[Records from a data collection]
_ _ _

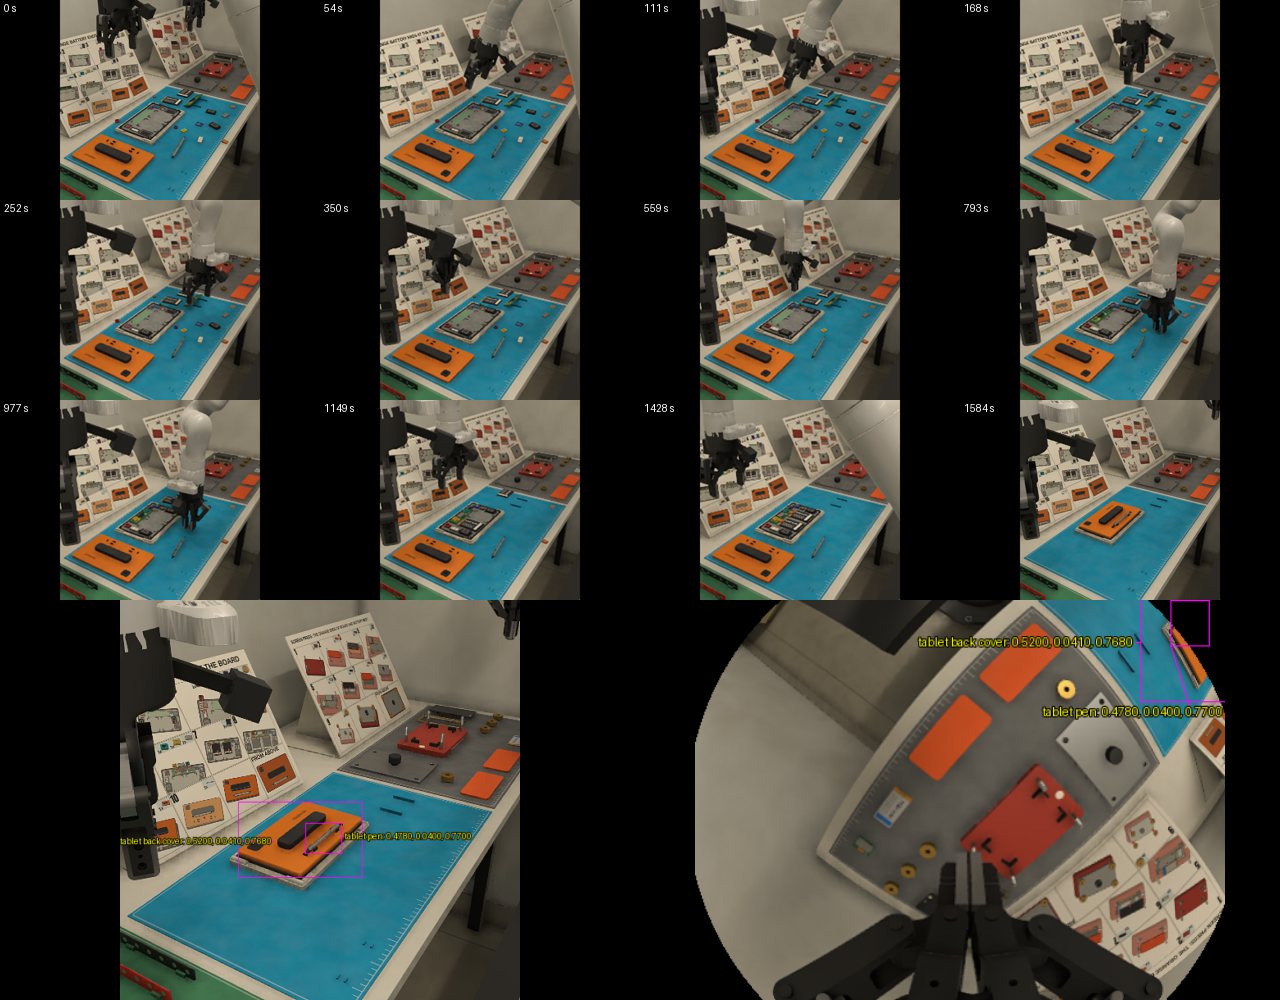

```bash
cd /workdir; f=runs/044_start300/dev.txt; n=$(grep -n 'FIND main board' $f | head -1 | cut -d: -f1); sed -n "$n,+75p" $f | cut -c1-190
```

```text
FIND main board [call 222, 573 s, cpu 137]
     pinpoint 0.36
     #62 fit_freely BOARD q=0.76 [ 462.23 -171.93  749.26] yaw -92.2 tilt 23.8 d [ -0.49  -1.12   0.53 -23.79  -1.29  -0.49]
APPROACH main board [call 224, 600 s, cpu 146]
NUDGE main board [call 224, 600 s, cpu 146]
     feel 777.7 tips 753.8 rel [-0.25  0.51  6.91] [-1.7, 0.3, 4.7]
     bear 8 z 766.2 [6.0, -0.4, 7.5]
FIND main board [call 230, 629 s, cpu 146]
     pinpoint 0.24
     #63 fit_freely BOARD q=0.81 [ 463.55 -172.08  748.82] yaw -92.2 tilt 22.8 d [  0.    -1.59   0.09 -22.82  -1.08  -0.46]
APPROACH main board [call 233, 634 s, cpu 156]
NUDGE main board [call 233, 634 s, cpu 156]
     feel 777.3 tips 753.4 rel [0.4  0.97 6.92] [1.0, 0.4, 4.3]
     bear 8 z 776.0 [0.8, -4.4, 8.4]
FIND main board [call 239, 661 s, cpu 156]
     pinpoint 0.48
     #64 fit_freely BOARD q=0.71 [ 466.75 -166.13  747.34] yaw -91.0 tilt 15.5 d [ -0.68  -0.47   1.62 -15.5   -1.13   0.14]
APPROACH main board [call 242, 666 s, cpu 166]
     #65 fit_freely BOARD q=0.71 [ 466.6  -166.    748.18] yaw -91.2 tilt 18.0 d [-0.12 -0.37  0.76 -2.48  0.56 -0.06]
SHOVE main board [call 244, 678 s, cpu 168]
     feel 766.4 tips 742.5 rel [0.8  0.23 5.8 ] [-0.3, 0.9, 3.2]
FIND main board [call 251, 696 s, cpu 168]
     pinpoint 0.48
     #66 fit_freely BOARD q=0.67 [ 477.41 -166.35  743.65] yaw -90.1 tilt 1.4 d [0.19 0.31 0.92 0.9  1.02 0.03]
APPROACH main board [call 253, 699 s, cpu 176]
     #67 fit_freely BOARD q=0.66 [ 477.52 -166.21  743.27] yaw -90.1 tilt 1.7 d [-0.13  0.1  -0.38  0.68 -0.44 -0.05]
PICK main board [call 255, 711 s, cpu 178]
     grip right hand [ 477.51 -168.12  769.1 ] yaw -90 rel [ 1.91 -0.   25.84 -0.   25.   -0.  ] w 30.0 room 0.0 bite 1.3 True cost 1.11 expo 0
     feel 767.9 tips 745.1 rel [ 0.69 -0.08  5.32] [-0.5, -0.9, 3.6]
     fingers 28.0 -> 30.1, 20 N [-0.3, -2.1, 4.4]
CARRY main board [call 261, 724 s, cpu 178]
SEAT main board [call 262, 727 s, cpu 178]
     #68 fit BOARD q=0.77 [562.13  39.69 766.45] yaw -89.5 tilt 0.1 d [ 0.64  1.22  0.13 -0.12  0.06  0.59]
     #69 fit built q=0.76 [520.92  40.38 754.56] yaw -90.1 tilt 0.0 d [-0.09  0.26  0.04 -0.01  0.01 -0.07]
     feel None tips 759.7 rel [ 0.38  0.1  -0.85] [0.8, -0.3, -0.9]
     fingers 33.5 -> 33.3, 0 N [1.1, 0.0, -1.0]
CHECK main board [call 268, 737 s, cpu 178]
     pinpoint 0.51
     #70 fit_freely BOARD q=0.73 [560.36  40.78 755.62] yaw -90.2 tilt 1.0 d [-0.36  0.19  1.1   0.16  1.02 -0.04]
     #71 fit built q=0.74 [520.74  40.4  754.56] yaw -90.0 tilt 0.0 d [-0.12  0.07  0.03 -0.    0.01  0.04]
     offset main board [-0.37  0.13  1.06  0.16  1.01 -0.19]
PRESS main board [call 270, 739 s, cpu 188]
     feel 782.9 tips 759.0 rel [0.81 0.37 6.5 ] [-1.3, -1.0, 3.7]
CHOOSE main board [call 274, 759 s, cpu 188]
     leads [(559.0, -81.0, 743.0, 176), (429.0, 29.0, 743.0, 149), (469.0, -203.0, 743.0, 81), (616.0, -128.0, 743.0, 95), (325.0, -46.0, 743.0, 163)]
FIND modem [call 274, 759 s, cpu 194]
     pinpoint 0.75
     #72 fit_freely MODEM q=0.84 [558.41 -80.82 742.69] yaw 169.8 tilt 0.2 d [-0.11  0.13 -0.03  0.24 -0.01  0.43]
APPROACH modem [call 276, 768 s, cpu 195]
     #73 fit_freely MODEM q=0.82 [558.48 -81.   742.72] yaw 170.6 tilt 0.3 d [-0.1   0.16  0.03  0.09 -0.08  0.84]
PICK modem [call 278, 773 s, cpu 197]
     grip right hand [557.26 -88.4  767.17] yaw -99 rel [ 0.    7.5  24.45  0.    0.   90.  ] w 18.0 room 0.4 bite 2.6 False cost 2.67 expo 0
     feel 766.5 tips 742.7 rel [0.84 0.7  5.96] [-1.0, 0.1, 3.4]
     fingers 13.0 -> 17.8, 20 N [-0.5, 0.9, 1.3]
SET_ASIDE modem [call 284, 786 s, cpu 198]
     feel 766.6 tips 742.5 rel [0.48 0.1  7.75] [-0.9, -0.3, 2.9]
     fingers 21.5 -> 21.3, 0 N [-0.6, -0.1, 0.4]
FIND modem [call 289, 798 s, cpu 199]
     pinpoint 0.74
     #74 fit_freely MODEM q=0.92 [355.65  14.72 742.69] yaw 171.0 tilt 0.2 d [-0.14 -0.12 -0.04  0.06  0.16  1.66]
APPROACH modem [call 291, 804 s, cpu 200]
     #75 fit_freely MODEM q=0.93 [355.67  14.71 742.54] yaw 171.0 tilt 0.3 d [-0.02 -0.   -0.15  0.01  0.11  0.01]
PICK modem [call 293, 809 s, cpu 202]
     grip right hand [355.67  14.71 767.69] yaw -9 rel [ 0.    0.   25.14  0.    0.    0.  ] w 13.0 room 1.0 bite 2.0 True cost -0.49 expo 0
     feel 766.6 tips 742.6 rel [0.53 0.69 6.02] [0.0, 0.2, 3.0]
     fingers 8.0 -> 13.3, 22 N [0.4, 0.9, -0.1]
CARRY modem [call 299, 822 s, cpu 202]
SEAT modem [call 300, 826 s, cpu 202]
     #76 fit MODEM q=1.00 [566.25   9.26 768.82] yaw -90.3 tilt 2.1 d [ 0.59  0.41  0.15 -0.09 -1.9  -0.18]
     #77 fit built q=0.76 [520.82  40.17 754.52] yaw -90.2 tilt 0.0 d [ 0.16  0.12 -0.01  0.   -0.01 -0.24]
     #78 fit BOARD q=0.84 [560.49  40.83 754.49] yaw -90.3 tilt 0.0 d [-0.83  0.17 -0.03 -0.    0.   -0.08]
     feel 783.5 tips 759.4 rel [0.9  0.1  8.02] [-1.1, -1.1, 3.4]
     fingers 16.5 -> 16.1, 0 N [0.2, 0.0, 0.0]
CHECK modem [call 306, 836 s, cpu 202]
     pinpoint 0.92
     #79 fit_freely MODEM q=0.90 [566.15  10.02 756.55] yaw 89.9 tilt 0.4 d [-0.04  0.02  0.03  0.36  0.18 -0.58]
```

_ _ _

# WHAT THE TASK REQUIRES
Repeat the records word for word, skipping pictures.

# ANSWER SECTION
```bash
cd /workdir; f=runs/044_start300/dev.txt; n=$(grep -n 'FIND main board' $f | head -1 | cut -d: -f1); sed -n "$n,+75p" $f | cut -c1-190
```

```text
FIND main board [call 222, 573 s, cpu 137]
     pinpoint 0.36
     #62 fit_freely BOARD q=0.76 [ 462.23 -171.93  749.26] yaw -92.2 tilt 23.8 d [ -0.49  -1.12   0.53 -23.79  -1.29  -0.49]
APPROACH main board [call 224, 600 s, cpu 146]
NUDGE main board [call 224, 600 s, cpu 146]
     feel 777.7 tips 753.8 rel [-0.25  0.51  6.91] [-1.7, 0.3, 4.7]
     bear 8 z 766.2 [6.0, -0.4, 7.5]
FIND main board [call 230, 629 s, cpu 146]
     pinpoint 0.24
     #63 fit_freely BOARD q=0.81 [ 463.55 -172.08  748.82] yaw -92.2 tilt 22.8 d [  0.    -1.59   0.09 -22.82  -1.08  -0.46]
APPROACH main board [call 233, 634 s, cpu 156]
NUDGE main board [call 233, 634 s, cpu 156]
     feel 777.3 tips 753.4 rel [0.4  0.97 6.92] [1.0, 0.4, 4.3]
     bear 8 z 776.0 [0.8, -4.4, 8.4]
FIND main board [call 239, 661 s, cpu 156]
     pinpoint 0.48
     #64 fit_freely BOARD q=0.71 [ 466.75 -166.13  747.34] yaw -91.0 tilt 15.5 d [ -0.68  -0.47   1.62 -15.5   -1.13   0.14]
APPROACH main board [call 242, 666 s, cpu 166]
     #65 fit_freely BOARD q=0.71 [ 466.6  -166.    748.18] yaw -91.2 tilt 18.0 d [-0.12 -0.37  0.76 -2.48  0.56 -0.06]
SHOVE main board [call 244, 678 s, cpu 168]
     feel 766.4 tips 742.5 rel [0.8  0.23 5.8 ] [-0.3, 0.9, 3.2]
FIND main board [call 251, 696 s, cpu 168]
     pinpoint 0.48
     #66 fit_freely BOARD q=0.67 [ 477.41 -166.35  743.65] yaw -90.1 tilt 1.4 d [0.19 0.31 0.92 0.9  1.02 0.03]
APPROACH main board [call 253, 699 s, cpu 176]
     #67 fit_freely BOARD q=0.66 [ 477.52 -166.21  743.27] yaw -90.1 tilt 1.7 d [-0.13  0.1  -0.38  0.68 -0.44 -0.05]
PICK main board [call 255, 711 s, cpu 178]
     grip right hand [ 477.51 -168.12  769.1 ] yaw -90 rel [ 1.91 -0.   25.84 -0.   25.   -0.  ] w 30.0 room 0.0 bite 1.3 True cost 1.11 expo 0
     feel 767.9 tips 745.1 rel [ 0.69 -0.08  5.32] [-0.5, -0.9, 3.6]
     fingers 28.0 -> 30.1, 20 N [-0.3, -2.1, 4.4]
CARRY main board [call 261, 724 s, cpu 178]
SEAT main board [call 262, 727 s, cpu 178]
     #68 fit BOARD q=0.77 [562.13  39.69 766.45] yaw -89.5 tilt 0.1 d [ 0.64  1.22  0.13 -0.12  0.06  0.59]
     #69 fit built q=0.76 [520.92  40.38 754.56] yaw -90.1 tilt 0.0 d [-0.09  0.26  0.04 -0.01  0.01 -0.07]
     feel None tips 759.7 rel [ 0.38  0.1  -0.85] [0.8, -0.3, -0.9]
     fingers 33.5 -> 33.3, 0 N [1.1, 0.0, -1.0]
CHECK main board [call 268, 737 s, cpu 178]
     pinpoint 0.51
     #70 fit_freely BOARD q=0.73 [560.36  40.78 755.62] yaw -90.2 tilt 1.0 d [-0.36  0.19  1.1   0.16  1.02 -0.04]
     #71 fit built q=0.74 [520.74  40.4  754.56] yaw -90.0 tilt 0.0 d [-0.12  0.07  0.03 -0.    0.01  0.04]
     offset main board [-0.37  0.13  1.06  0.16  1.01 -0.19]
PRESS main board [call 270, 739 s, cpu 188]
     feel 782.9 tips 759.0 rel [0.81 0.37 6.5 ] [-1.3, -1.0, 3.7]
CHOOSE main board [call 274, 759 s, cpu 188]
     leads [(559.0, -81.0, 743.0, 176), (429.0, 29.0, 743.0, 149), (469.0, -203.0, 743.0, 81), (616.0, -128.0, 743.0, 95), (325.0, -46.0, 743.0, 163)]
FIND modem [call 274, 759 s, cpu 194]
     pinpoint 0.75
     #72 fit_freely MODEM q=0.84 [558.41 -80.82 742.69] yaw 169.8 tilt 0.2 d [-0.11  0.13 -0.03  0.24 -0.01  0.43]
APPROACH modem [call 276, 768 s, cpu 195]
     #73 fit_freely MODEM q=0.82 [558.48 -81.   742.72] yaw 170.6 tilt 0.3 d [-0.1   0.16  0.03  0.09 -0.08  0.84]
PICK modem [call 278, 773 s, cpu 197]
     grip right hand [557.26 -88.4  767.17] yaw -99 rel [ 0.    7.5  24.45  0.    0.   90.  ] w 18.0 room 0.4 bite 2.6 False cost 2.67 expo 0
     feel 766.5 tips 742.7 rel [0.84 0.7  5.96] [-1.0, 0.1, 3.4]
     fingers 13.0 -> 17.8, 20 N [-0.5, 0.9, 1.3]
SET_ASIDE modem [call 284, 786 s, cpu 198]
     feel 766.6 tips 742.5 rel [0.48 0.1  7.75] [-0.9, -0.3, 2.9]
     fingers 21.5 -> 21.3, 0 N [-0.6, -0.1, 0.4]
FIND modem [call 289, 798 s, cpu 199]
     pinpoint 0.74
     #74 fit_freely MODEM q=0.92 [355.65  14.72 742.69] yaw 171.0 tilt 0.2 d [-0.14 -0.12 -0.04  0.06  0.16  1.66]
APPROACH modem [call 291, 804 s, cpu 200]
     #75 fit_freely MODEM q=0.93 [355.67  14.71 742.54] yaw 171.0 tilt 0.3 d [-0.02 -0.   -0.15  0.01  0.11  0.01]
PICK modem [call 293, 809 s, cpu 202]
     grip right hand [355.67  14.71 767.69] yaw -9 rel [ 0.    0.   25.14  0.    0.    0.  ] w 13.0 room 1.0 bite 2.0 True cost -0.49 expo 0
     feel 766.6 tips 742.6 rel [0.53 0.69 6.02] [0.0, 0.2, 3.0]
     fingers 8.0 -> 13.3, 22 N [0.4, 0.9, -0.1]
CARRY modem [call 299, 822 s, cpu 202]
SEAT modem [call 300, 826 s, cpu 202]
     #76 fit MODEM q=1.00 [566.25   9.26 768.82] yaw -90.3 tilt 2.1 d [ 0.59  0.41  0.15 -0.09 -1.9  -0.18]
     #77 fit built q=0.76 [520.82  40.17 754.52] yaw -90.2 tilt 0.0 d [ 0.16  0.12 -0.01  0.   -0.01 -0.24]
     #78 fit BOARD q=0.84 [560.49  40.83 754.49] yaw -90.3 tilt 0.0 d [-0.83  0.17 -0.03 -0.    0.   -0.08]
     feel 783.5 tips 759.4 rel [0.9  0.1  8.02] [-1.1, -1.1, 3.4]
     fingers 16.5 -> 16.1, 0 N [0.2, 0.0, 0.0]
CHECK modem [call 306, 836 s, cpu 202]
     pinpoint 0.92
     #79 fit_freely MODEM q=0.90 [566.15  10.02 756.55] yaw 89.9 tilt 0.4 d [-0.04  0.02  0.03  0.36  0.18 -0.58]
```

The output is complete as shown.